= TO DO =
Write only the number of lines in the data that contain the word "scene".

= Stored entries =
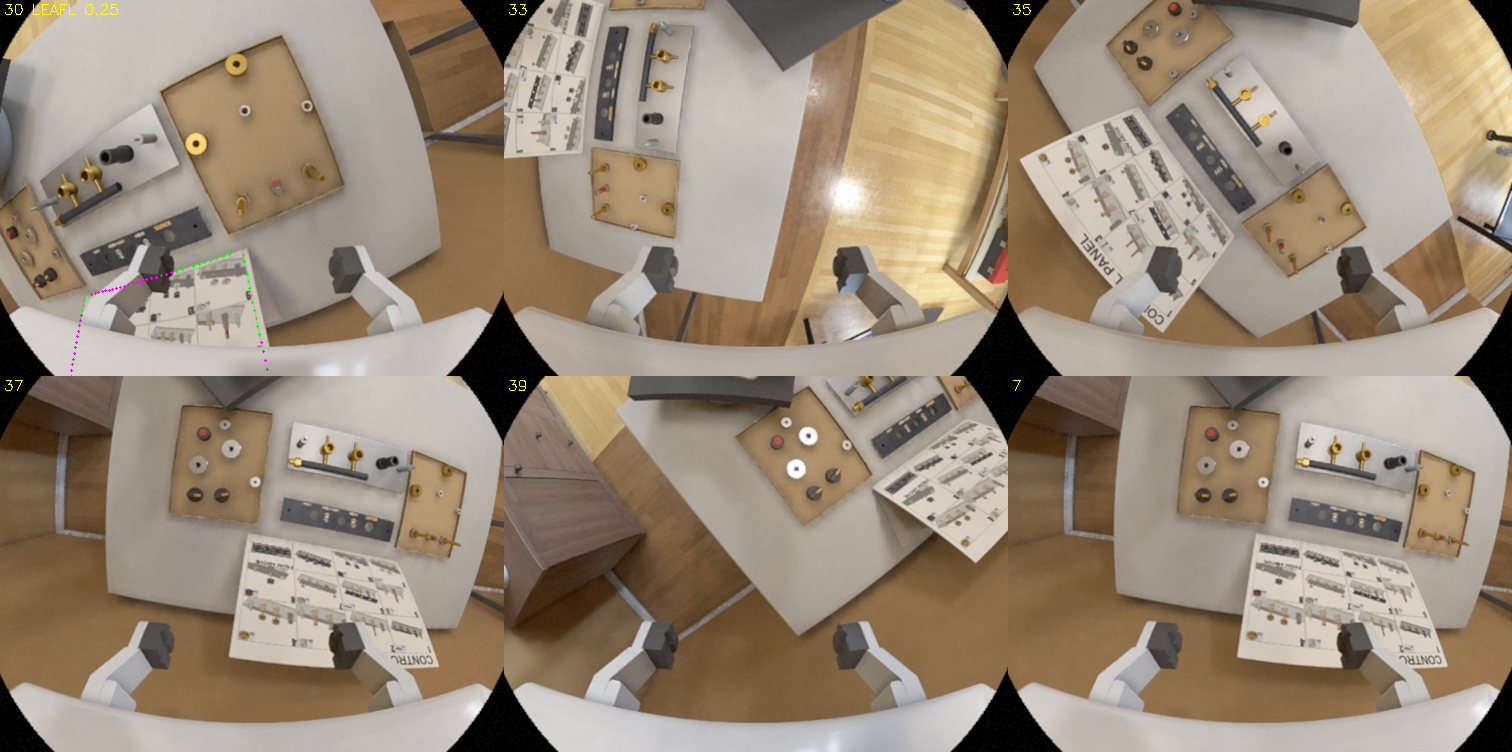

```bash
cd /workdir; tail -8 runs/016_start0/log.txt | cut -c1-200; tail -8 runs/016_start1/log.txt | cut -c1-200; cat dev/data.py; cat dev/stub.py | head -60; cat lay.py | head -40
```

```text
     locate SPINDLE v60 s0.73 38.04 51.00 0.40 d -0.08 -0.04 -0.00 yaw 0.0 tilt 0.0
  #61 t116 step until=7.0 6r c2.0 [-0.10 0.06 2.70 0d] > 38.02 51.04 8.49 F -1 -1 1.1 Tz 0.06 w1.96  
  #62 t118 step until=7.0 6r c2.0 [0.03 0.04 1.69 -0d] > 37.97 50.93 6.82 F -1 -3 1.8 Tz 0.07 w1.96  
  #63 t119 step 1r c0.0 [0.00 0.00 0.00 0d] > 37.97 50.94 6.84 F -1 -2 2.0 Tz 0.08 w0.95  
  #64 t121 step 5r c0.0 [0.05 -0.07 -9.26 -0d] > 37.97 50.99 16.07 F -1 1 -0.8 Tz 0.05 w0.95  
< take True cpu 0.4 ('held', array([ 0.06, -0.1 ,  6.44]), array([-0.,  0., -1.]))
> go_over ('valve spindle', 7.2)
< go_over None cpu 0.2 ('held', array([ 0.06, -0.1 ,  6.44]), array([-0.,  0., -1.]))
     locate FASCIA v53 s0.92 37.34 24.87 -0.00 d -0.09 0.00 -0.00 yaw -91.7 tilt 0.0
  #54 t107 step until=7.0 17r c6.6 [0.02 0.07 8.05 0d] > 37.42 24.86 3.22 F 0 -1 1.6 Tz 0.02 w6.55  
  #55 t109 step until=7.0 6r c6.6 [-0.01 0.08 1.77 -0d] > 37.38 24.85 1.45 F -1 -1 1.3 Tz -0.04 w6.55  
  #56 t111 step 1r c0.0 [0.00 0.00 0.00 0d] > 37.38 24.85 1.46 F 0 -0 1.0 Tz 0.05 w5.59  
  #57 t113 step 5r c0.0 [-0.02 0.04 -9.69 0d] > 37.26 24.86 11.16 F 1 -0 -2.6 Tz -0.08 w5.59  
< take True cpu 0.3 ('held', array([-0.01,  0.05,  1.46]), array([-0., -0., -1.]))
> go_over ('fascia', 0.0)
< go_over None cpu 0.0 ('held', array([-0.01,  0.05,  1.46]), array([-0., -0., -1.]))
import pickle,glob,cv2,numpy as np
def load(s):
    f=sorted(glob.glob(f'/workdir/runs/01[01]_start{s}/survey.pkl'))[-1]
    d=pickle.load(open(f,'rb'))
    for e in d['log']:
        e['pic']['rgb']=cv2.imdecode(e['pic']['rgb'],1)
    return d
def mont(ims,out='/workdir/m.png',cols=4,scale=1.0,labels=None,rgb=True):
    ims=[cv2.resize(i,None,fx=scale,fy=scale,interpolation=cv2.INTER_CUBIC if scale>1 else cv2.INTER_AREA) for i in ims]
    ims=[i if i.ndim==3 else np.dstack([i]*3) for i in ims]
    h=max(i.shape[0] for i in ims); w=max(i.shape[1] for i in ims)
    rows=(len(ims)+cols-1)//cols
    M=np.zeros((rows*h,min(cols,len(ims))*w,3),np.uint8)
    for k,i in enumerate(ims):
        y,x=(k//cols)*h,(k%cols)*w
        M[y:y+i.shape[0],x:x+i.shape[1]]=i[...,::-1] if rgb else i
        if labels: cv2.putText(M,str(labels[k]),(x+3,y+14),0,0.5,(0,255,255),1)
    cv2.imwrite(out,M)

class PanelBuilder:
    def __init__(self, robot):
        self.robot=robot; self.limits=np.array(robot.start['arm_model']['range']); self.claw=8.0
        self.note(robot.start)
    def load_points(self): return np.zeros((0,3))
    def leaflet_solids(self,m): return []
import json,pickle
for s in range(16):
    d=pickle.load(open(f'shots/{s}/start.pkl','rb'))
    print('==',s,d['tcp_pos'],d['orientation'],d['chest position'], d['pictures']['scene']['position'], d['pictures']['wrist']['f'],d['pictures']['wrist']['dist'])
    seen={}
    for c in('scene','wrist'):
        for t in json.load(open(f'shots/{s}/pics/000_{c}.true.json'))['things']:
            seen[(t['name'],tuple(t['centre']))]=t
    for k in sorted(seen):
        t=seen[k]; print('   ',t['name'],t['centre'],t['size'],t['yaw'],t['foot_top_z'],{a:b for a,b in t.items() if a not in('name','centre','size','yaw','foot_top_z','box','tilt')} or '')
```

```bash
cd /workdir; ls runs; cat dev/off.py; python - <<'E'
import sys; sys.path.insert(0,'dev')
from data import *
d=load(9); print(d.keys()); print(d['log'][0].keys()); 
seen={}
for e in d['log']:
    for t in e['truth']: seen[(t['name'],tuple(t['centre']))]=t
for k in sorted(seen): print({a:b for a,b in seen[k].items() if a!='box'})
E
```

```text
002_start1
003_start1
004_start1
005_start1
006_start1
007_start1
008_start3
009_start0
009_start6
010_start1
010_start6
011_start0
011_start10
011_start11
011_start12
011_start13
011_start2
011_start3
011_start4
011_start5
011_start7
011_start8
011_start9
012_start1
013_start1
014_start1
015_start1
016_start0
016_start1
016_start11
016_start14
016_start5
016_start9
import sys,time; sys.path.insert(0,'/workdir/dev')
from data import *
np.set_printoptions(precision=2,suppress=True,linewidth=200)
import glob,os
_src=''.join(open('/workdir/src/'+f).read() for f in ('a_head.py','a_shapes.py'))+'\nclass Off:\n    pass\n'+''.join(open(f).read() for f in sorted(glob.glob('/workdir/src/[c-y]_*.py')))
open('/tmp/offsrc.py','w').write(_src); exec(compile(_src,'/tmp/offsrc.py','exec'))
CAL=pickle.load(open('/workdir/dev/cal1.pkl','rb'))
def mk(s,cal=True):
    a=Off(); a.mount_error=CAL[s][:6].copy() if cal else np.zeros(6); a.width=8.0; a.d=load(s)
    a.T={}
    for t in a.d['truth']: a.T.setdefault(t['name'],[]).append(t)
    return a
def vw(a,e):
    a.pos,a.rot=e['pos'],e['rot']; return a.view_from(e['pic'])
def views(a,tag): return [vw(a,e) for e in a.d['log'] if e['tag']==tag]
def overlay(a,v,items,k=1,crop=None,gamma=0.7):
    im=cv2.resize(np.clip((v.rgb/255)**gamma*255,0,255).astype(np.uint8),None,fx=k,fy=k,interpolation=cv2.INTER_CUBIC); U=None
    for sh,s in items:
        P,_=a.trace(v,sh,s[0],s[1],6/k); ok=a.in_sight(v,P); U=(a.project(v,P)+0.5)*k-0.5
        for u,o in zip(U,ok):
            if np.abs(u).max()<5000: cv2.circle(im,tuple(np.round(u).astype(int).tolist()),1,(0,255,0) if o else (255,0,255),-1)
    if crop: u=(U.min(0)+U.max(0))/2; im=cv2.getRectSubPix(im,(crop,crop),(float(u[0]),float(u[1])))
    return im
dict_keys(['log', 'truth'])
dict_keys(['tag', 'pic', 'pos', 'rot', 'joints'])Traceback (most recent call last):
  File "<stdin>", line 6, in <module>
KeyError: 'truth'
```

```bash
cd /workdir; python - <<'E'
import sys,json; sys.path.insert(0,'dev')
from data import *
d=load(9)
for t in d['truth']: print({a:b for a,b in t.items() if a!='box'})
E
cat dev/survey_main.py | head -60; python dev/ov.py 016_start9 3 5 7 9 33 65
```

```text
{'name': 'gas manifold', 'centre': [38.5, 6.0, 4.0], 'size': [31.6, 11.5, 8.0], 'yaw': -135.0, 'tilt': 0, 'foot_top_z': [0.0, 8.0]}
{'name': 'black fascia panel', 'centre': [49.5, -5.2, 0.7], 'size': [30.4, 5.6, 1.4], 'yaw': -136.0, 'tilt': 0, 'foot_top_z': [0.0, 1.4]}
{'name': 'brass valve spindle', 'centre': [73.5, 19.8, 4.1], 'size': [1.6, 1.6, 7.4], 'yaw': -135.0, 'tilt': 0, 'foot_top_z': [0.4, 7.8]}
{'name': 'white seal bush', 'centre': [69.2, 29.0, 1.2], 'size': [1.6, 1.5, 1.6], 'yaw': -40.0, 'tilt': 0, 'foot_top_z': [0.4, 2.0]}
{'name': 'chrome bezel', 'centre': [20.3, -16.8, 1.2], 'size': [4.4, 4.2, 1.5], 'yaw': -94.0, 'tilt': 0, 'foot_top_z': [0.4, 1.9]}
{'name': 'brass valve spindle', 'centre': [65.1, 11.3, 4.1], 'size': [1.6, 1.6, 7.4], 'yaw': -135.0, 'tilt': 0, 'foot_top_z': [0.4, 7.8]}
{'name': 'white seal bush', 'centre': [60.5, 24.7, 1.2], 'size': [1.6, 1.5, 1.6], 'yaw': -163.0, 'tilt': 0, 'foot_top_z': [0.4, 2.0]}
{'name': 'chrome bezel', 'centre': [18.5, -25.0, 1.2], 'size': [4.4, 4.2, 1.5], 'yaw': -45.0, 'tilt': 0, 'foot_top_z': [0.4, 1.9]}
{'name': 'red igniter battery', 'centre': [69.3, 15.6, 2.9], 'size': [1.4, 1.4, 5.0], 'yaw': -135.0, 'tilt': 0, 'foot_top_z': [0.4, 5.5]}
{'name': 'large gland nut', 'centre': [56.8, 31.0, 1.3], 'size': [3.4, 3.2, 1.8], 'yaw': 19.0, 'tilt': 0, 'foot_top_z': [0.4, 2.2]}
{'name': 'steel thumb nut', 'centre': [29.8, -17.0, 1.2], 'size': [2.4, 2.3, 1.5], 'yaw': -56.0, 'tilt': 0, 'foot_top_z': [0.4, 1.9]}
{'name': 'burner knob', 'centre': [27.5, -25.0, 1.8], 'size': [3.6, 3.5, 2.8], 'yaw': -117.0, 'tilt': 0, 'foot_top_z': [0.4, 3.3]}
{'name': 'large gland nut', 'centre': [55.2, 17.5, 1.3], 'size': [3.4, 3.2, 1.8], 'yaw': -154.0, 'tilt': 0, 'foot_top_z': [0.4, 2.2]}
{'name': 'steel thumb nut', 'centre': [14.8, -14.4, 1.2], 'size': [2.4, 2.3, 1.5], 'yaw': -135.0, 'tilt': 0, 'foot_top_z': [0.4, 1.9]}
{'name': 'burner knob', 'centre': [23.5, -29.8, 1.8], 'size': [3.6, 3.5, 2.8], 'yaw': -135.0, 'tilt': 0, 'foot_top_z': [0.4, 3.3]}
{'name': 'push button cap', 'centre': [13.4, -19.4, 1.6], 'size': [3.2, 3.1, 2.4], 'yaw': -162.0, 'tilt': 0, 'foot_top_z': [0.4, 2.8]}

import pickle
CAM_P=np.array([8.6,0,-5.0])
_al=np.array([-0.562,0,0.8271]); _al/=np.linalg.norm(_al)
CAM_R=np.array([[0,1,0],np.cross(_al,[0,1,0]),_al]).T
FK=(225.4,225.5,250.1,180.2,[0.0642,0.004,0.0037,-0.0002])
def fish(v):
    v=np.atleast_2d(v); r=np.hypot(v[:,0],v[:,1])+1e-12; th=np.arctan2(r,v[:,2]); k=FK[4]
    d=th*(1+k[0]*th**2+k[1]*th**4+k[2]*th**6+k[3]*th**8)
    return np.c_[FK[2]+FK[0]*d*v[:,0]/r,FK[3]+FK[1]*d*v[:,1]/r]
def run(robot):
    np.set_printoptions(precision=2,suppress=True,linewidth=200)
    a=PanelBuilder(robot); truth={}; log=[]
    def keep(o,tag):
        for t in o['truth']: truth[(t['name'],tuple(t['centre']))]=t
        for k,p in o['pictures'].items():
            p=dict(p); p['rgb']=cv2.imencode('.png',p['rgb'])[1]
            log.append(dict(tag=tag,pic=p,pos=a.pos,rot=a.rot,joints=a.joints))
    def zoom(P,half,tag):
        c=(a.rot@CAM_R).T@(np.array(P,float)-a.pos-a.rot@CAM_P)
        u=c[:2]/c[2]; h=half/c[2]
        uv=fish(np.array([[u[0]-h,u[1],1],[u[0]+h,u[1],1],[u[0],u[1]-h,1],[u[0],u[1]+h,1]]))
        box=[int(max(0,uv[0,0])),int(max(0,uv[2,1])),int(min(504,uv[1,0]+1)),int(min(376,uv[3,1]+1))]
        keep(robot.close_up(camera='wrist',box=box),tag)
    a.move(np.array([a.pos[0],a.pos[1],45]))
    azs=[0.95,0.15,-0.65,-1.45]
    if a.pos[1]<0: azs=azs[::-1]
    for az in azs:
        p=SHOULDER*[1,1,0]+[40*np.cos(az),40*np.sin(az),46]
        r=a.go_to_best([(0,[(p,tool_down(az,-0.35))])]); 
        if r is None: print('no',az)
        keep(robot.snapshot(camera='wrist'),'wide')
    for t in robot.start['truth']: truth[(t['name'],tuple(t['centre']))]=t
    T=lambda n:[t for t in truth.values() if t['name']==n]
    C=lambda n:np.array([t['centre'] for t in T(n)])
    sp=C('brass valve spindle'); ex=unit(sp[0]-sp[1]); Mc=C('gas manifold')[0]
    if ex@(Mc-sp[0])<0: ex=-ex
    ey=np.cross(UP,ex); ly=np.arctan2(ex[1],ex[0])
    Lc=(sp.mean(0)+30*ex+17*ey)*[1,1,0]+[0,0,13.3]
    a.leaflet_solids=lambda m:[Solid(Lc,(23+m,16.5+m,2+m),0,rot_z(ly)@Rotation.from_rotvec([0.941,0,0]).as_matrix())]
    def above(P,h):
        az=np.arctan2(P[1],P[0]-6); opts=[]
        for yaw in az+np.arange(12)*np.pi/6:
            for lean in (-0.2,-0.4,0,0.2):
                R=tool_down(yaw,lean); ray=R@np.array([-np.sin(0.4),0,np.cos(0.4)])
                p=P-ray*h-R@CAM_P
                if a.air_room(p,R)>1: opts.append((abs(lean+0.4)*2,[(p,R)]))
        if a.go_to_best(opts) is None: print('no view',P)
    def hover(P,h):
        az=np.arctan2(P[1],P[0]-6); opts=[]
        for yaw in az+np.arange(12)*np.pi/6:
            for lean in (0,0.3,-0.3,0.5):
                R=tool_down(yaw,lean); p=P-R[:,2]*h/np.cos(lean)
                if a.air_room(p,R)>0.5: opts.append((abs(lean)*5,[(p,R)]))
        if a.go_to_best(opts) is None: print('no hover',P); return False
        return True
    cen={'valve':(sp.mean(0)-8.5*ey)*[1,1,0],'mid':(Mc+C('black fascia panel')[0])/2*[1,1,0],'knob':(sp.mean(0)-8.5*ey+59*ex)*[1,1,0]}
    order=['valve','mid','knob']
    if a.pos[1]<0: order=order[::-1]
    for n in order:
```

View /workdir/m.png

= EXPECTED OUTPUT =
2